Joseph Jarman chronology
|  | Song For (1967) | As If It Were the Seasons (1968) |

= Song For =

Song For is the debut album by American jazz saxophonist Joseph Jarman, recorded in 1966 and released on the Delmark label.

==Background==
Jarman's regular quintet with saxophonist Fred Anderson, trumpeter Billy Brimfield, bassist Charles Clark and drummer Thurman Barker was augmented for the record by another drummer, Steve McCall, and a new figure, pianist Christopher Gaddy, who had just returned from army service.
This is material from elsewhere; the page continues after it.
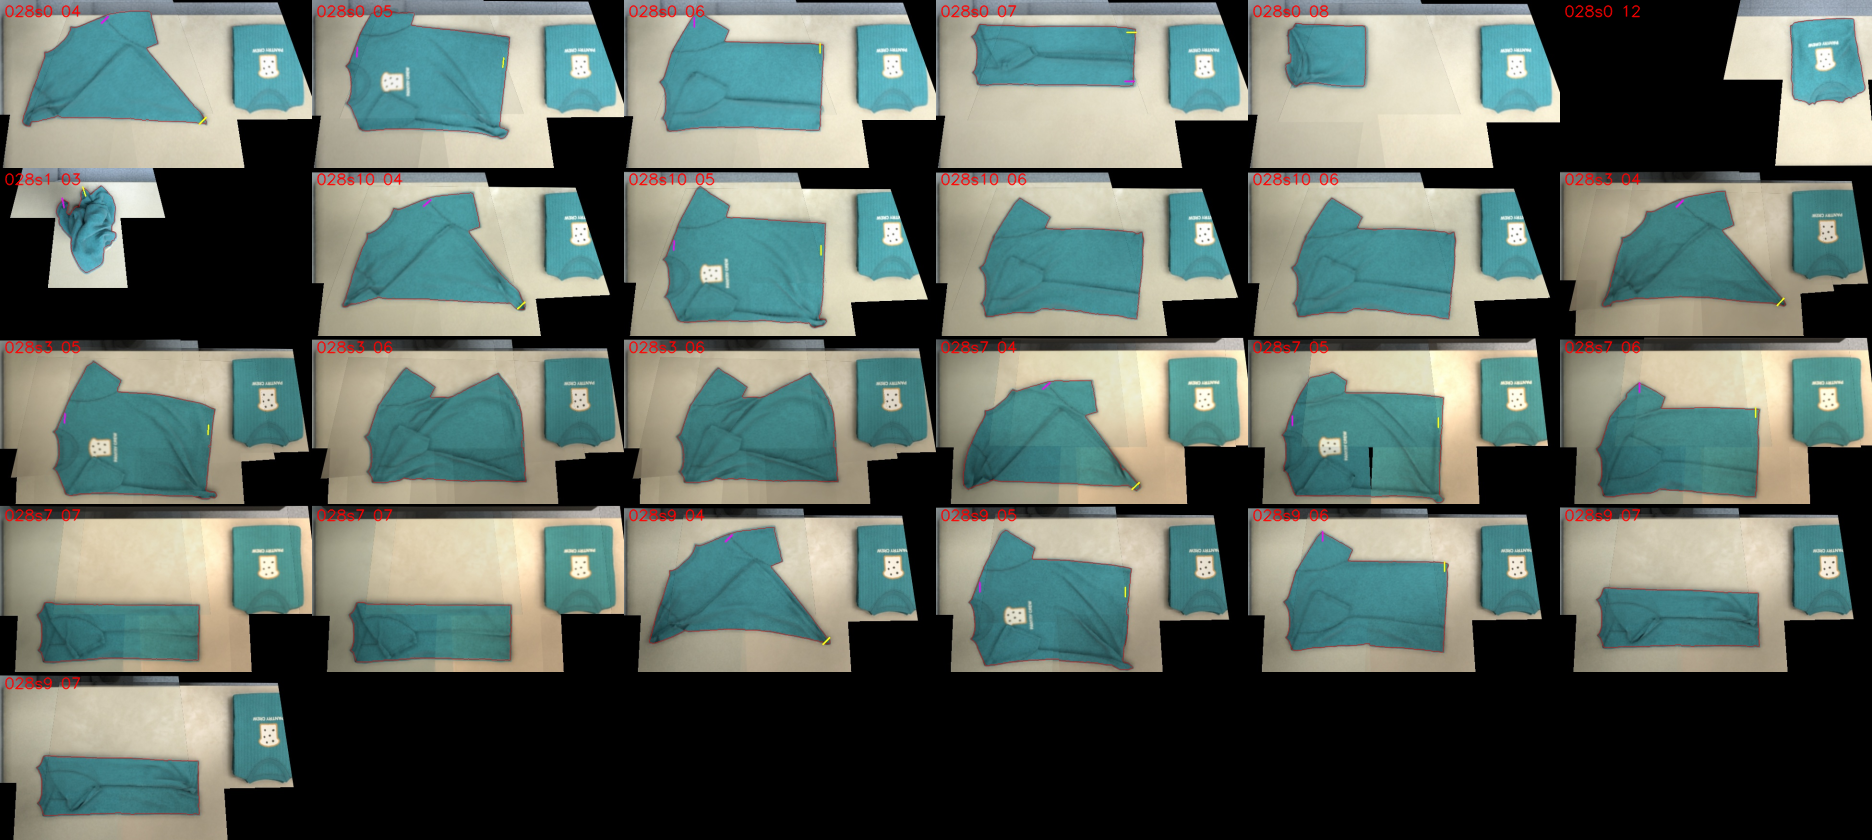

Gaddy died on March 12, 1968, at age 24. Song For was his only recorded performance. Before joining Jarman, Anderson and Brimfield co-led a quartet which was one of the seminal AACM group.

==Music==
"Adam's Rib" is a Brimfield tune, while "Little Fox Run"" is an Anderson composition (the CD edition adds an unissued take of this piece). “Non-Cognitive Aspects of the City” is a work combining music with an extended poem by Jarman himself.

==Reception==

Scott Yanow, in his review for AllMusic claims "this music was the next step in jazz after the high-energy passions of the earlier wave of the avant-garde started to run out of fresh ideas".
The Penguin Guide to Jazz states about the album "Of great documentary and historical significance, though unlikely to effect any dramatic conversions."

Professional ratings
Review scores
| Source | Rating |
| AllMusic |  |
| The Penguin Guide to Jazz |  |
| The Rolling Stone Jazz Record Guide |  |

==Track listing==
All compositions by Joseph Jarman except as indicated
1. "Little Fox Run" (Fred Anderson) - 7:05
2. "Non-Cognitive Aspects of the City" - 14:06
3. "Adam's Rib" (Billy Brimfield) - 5:57
4. "Song For" - 13:39

Bonus track on CD
1. - "Little Fox Run (Unissued)" (Fred Anderson) - 10:50

==Personnel==
- Joseph Jarman - alto sax, recitation
- Bill Brimfield - trumpet (does not appear on track 2)
- Fred Anderson - tenor sax (does not appear on track 2)
- Christopher Gaddy - piano, marimba
- Charles Clark - bass
- Thurman Barker - drums
- Steve McCall - drums (does not appear on tracks 2,5)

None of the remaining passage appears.